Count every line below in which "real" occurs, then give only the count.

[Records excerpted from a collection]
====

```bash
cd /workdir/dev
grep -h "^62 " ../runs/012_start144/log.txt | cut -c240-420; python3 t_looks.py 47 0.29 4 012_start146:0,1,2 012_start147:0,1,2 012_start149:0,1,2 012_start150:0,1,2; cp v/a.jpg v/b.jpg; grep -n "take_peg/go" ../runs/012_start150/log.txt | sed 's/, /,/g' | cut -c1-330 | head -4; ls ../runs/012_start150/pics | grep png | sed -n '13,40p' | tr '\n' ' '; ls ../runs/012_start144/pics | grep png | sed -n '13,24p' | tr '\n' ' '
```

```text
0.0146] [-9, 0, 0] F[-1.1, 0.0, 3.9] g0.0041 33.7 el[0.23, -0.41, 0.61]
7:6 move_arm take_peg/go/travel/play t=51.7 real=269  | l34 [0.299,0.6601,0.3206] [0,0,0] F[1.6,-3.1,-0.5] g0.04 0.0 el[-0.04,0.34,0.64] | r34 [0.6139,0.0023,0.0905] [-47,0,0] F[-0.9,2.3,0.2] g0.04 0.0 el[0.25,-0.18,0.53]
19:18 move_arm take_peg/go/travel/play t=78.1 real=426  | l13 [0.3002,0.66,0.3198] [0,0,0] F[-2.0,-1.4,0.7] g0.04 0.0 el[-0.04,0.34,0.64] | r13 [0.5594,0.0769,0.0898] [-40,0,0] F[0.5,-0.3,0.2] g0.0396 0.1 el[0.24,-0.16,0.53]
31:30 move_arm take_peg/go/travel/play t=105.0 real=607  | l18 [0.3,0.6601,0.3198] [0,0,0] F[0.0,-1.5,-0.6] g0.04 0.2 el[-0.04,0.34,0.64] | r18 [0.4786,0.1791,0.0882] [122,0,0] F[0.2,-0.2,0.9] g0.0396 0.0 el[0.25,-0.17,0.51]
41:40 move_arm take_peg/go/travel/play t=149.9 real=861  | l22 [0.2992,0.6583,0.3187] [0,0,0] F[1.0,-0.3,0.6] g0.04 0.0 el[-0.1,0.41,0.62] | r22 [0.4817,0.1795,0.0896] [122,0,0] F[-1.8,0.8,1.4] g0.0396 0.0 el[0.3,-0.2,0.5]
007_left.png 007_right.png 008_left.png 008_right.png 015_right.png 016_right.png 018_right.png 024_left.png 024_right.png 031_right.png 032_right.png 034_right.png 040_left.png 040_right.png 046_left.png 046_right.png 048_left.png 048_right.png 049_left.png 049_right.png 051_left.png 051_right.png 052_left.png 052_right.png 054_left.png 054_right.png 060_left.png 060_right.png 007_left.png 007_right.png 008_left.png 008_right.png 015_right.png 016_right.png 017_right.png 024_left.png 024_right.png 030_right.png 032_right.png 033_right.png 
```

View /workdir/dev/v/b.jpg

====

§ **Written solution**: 4